Professor Andrew Albin's scholarship in the field of historical sound studies examines embodied listening practices, sound’s meaningful contexts, and the lived aural experiences of historical hearers – in a word, the sonorous past – as an object of critical inquiry. His work has been recognized with grants and fellowships from the American Council of Learned Societies, the Medieval Academy of America, the Pontifical Institute of Mediaeval Studies, and the Yale Institute of Sacred Music. Here, he offers to advice to graduate students on fellowships, post docs and professional development.

What are the grants/fellowships you received as a graduate student, and immediately after, that supported your academic career?

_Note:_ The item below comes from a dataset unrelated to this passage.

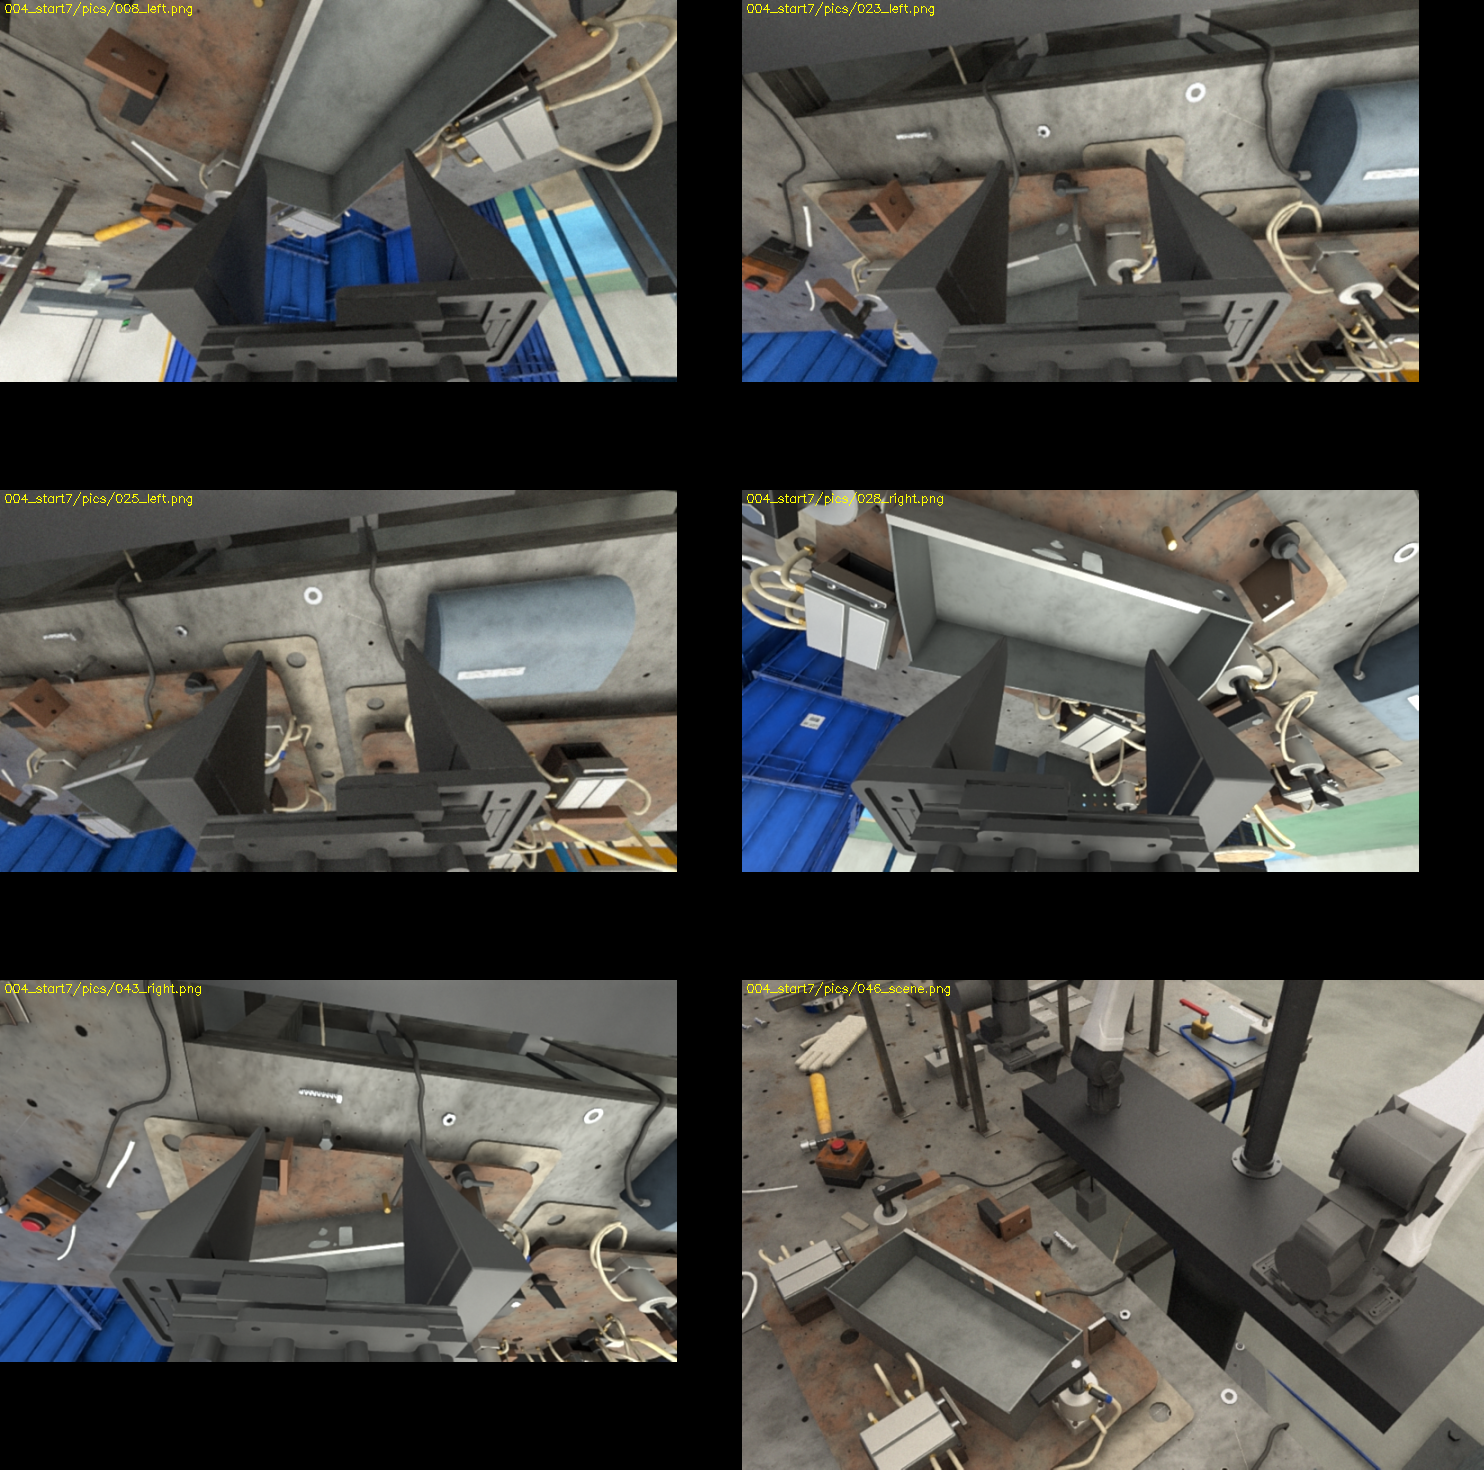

Outside grad student travel grants to attend and present papers at conferences, I received two internal fellowships/awards at Brandeis University (funded by the Mellon Foundation) and one external grant from the Medieval Academy of America. The internal research award and external grant together helped fund about 2 months of on-site archival research at libraries in the UK. The internal fellowship afforded me a sixth year of funding to devote entirely to the dissertation (I also worked at the Writing Center during this time to help supplement my income). I submitted and defended my dissertation in fall of my seventh year, and was granted a departmental prize instructorship (essentially, teaching a major elective) in spring of that year to help keep me afloat; I also had to take out a modest student loan to supplement income. I found out in February of that seventh year that I’d been accepted as a Mellon Postdoctoral Fellow at the Pontifical Institute of Mediaeval Studies in Toronto. That year allowed me to start the work that would turn into my first book; it was also a crucial period that helped me shift my self-perception from advanced grad student to junior scholar. I went on the job market for the second consecutive year that year, which was when I applied to and received the offer from Fordham to join our faculty.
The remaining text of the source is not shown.